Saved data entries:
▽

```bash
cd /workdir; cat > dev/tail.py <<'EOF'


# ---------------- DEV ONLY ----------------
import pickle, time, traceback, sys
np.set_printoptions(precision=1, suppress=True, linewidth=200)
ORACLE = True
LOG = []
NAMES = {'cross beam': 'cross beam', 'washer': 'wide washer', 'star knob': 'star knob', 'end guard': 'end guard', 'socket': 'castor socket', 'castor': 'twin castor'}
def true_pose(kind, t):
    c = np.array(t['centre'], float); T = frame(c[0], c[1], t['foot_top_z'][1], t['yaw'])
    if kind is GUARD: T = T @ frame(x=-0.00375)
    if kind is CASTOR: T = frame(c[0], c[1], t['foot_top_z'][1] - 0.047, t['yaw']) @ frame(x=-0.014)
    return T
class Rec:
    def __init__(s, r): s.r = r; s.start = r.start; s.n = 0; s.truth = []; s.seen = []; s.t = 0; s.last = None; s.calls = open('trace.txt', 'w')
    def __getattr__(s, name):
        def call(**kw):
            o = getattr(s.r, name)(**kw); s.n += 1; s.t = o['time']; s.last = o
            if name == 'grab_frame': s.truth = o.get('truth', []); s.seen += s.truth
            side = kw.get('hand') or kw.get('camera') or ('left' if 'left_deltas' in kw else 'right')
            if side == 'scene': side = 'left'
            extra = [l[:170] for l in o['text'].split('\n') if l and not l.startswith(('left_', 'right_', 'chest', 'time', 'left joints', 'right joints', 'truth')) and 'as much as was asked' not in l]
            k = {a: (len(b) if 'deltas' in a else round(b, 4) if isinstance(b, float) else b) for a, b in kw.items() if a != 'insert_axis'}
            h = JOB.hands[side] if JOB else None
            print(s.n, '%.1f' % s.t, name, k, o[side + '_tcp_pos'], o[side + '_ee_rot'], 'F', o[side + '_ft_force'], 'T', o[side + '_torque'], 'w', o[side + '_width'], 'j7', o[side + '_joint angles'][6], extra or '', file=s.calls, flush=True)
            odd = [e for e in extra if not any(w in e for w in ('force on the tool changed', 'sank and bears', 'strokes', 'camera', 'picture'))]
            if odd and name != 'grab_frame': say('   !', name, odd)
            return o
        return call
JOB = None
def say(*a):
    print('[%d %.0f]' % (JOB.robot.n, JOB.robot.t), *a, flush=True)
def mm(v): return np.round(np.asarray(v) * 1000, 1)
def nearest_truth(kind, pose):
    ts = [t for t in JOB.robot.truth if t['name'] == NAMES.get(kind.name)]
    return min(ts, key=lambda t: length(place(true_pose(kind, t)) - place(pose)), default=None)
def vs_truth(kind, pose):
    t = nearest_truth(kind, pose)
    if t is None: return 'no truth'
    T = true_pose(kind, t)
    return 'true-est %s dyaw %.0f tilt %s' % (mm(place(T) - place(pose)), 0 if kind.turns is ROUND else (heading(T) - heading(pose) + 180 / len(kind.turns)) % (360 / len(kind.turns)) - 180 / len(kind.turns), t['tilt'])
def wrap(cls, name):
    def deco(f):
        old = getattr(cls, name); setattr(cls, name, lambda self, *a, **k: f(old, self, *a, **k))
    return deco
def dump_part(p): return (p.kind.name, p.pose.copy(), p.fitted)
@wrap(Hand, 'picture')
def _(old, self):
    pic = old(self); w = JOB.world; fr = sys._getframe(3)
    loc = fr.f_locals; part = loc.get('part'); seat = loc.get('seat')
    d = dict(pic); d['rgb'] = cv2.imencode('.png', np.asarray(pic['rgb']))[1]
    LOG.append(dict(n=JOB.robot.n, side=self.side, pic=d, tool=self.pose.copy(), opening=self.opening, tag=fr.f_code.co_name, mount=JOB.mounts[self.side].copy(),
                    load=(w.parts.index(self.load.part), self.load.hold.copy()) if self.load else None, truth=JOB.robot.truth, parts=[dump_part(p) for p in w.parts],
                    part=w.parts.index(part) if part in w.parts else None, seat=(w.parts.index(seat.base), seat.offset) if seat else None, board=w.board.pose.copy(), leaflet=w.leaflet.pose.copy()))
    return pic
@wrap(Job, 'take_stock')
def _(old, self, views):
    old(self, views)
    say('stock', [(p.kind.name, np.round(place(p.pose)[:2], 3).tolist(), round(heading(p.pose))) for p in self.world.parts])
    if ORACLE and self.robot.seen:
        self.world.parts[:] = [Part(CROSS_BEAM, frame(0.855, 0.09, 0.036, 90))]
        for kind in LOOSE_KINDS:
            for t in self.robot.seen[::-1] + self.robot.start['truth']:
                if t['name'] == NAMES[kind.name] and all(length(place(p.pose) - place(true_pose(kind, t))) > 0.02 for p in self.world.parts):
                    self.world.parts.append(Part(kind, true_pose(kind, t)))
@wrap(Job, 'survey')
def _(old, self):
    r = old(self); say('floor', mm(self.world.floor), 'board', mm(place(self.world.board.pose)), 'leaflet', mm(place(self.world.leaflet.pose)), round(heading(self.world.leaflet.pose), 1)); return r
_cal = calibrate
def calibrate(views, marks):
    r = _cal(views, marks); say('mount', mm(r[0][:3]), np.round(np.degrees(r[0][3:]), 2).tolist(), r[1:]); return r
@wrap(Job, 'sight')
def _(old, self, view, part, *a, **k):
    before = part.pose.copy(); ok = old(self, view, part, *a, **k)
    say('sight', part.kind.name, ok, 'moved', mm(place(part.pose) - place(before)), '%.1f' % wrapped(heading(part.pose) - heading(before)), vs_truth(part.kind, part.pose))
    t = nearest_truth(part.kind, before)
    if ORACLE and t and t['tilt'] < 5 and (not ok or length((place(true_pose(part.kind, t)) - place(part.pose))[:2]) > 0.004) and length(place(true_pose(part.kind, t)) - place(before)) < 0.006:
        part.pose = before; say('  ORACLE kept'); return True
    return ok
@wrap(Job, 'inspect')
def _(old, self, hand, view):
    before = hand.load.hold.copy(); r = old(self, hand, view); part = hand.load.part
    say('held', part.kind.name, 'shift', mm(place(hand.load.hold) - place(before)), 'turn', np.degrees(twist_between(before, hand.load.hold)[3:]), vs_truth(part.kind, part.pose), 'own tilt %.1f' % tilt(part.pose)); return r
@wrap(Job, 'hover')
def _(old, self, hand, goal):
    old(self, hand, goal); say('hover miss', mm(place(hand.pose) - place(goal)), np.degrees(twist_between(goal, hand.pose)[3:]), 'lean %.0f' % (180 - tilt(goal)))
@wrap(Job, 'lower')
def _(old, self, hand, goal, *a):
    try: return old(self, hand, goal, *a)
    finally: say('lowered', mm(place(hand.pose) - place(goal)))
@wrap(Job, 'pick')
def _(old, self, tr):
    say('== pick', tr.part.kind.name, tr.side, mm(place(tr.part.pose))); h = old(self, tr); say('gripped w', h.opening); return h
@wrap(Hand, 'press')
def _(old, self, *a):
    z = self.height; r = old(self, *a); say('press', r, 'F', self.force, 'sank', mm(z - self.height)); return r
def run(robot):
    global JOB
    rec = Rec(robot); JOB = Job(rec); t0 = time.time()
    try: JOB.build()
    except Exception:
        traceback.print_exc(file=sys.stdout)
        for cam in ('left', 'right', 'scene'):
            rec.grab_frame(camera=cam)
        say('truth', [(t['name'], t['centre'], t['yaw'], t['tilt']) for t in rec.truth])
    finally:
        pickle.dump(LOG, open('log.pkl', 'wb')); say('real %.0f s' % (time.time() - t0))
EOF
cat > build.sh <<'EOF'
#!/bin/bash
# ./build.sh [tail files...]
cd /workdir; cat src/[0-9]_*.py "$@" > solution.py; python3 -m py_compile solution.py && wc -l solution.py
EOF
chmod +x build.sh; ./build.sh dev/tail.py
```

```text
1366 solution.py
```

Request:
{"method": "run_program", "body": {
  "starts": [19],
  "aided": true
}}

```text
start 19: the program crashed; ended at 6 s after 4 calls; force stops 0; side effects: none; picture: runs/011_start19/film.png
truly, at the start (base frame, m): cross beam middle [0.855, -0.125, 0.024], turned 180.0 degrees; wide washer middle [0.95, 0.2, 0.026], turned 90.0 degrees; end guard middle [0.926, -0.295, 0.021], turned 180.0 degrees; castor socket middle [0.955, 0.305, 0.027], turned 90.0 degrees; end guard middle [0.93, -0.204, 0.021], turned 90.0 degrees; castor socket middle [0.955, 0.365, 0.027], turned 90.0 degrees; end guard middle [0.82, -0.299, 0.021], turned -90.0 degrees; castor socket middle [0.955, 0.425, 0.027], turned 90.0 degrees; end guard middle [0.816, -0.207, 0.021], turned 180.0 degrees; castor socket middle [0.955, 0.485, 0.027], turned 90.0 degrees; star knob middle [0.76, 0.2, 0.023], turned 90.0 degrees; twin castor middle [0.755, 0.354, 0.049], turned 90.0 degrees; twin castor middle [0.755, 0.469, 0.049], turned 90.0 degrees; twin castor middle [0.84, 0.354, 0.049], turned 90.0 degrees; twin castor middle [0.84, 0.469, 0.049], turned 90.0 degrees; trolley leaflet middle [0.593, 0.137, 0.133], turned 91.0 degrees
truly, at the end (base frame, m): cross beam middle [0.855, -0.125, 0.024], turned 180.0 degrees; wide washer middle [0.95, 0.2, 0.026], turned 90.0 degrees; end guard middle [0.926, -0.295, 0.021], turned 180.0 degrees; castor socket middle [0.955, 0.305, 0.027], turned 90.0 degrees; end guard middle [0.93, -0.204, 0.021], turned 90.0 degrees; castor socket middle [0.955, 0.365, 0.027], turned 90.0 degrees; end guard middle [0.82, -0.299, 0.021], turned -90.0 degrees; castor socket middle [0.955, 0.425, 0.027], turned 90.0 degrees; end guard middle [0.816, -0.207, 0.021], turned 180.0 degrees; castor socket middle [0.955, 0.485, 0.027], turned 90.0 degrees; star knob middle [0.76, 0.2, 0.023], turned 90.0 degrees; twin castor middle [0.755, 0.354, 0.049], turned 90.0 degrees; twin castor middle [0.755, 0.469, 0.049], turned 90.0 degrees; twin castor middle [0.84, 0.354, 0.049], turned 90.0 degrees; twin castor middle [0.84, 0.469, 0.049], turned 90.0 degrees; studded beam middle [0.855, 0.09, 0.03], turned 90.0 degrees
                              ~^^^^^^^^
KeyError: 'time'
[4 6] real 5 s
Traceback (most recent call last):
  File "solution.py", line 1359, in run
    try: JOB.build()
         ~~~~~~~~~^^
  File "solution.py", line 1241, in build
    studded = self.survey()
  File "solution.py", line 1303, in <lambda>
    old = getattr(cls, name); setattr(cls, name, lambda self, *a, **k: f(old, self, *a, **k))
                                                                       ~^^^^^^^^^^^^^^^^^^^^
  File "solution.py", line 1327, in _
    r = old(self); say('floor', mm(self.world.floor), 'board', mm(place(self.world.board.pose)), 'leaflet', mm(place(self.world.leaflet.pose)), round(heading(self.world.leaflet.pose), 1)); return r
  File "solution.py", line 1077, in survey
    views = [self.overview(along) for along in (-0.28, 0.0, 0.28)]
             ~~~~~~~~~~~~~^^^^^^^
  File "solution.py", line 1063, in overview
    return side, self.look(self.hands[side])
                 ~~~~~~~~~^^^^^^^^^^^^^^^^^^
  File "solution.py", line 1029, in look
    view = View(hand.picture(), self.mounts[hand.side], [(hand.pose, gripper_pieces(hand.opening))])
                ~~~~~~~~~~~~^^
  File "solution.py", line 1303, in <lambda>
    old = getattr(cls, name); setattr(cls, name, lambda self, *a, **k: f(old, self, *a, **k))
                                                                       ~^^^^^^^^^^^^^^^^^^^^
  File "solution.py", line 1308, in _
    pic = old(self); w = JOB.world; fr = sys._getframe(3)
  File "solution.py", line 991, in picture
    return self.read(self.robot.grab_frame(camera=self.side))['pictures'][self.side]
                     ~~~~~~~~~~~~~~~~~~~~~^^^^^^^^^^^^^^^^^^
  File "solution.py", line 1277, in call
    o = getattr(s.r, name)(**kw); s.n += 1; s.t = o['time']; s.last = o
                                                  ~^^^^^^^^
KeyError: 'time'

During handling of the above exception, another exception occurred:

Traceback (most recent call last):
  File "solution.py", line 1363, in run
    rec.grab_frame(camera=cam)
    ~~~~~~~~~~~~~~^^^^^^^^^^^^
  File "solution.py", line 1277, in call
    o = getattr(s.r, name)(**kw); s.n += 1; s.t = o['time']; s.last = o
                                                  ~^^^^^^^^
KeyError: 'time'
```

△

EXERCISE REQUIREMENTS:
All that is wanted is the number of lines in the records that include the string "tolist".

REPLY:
2